Equivocate

Equivocate

Equivocate


ih-KWIV-uh-kayt

Definition

(verb) To use vague or ambiguous language in order to avoid committing to a clear position or answer.

Example

When asked directly whether he had approved the deal, the CEO equivocated for ten minutes without ever giving a straight answer.

Word Origin

Equivocate derives from the Medieval Latin aequivocare, meaning “to call by the same name,” built from aequus (“equal”) and vox (“voice” or “word”). The idea behind the root is of a word that sounds the same but carries two equally valid meanings — giving the speaker plausible deniability by exploiting ambiguity.
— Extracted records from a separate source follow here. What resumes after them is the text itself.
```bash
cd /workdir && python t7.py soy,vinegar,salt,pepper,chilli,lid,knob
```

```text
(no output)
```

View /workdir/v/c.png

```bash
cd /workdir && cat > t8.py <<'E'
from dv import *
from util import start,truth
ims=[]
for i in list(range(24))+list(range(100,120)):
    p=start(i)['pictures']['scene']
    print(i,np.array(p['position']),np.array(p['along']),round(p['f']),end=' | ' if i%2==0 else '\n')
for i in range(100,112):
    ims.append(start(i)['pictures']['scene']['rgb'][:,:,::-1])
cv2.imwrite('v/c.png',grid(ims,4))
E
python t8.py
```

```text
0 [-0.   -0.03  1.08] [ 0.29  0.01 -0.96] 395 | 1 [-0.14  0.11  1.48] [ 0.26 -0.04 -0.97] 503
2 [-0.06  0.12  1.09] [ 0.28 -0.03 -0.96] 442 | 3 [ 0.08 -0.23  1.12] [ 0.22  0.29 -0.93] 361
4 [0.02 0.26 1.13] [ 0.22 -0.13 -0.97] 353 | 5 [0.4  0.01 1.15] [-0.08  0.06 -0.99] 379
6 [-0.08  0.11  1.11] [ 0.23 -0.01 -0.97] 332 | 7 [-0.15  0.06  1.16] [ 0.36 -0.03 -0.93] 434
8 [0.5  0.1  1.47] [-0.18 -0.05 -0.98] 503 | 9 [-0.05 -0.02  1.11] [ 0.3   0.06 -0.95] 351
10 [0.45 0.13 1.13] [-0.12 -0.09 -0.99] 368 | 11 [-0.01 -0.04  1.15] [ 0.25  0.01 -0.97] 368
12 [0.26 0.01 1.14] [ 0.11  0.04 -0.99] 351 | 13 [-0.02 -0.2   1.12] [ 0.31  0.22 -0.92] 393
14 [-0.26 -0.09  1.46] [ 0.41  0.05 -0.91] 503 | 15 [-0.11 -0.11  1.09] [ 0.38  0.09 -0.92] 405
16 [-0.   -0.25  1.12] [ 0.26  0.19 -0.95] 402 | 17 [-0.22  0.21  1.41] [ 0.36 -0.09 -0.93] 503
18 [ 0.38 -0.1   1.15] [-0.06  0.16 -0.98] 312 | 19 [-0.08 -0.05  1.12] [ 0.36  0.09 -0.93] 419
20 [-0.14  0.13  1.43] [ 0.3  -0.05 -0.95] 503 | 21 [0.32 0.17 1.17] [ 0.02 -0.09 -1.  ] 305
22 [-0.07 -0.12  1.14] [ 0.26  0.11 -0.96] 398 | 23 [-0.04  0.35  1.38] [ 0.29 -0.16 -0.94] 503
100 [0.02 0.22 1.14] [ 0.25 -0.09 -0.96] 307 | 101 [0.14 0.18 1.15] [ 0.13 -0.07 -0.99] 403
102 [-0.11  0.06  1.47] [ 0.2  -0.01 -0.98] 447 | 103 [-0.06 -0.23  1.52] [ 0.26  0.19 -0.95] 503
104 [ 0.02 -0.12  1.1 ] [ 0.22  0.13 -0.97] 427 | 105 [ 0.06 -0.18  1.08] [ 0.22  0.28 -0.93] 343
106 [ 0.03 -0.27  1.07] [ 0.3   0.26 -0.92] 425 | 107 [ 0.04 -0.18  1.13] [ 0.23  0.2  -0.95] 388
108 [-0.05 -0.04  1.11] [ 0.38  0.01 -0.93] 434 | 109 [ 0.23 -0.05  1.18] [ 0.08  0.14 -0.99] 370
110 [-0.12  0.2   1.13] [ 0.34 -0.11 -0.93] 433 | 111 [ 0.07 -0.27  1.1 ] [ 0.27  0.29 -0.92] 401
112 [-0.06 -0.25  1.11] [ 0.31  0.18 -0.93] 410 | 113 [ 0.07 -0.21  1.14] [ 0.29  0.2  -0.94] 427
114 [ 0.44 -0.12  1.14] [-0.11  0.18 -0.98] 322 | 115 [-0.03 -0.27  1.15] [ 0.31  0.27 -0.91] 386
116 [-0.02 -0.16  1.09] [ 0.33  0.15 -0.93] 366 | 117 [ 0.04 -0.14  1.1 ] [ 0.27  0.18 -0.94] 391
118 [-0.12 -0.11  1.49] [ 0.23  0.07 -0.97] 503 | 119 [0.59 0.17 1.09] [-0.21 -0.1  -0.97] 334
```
It entered English in the 16th century, almost immediately acquiring its negative connotation of deliberate evasiveness.

Fun Fact

Equivocation was formally studied and categorized by Jesuit priests in the 16th and 17th centuries as a survival strategy during religious persecution. Under torture or interrogation, a Jesuit could state something technically true on the surface while mentally reserving a completely different meaning — a practice they called “mental reservation.” When this came to light during the Gunpowder Plot trials in 1605, it caused a public scandal and cemented equivocation’s reputation as the language of deception. Shakespeare referenced it directly in Macbeth — the Porter’s famous speech about “an equivocator that could swear in both the scales against either scale” was written just months after the trial.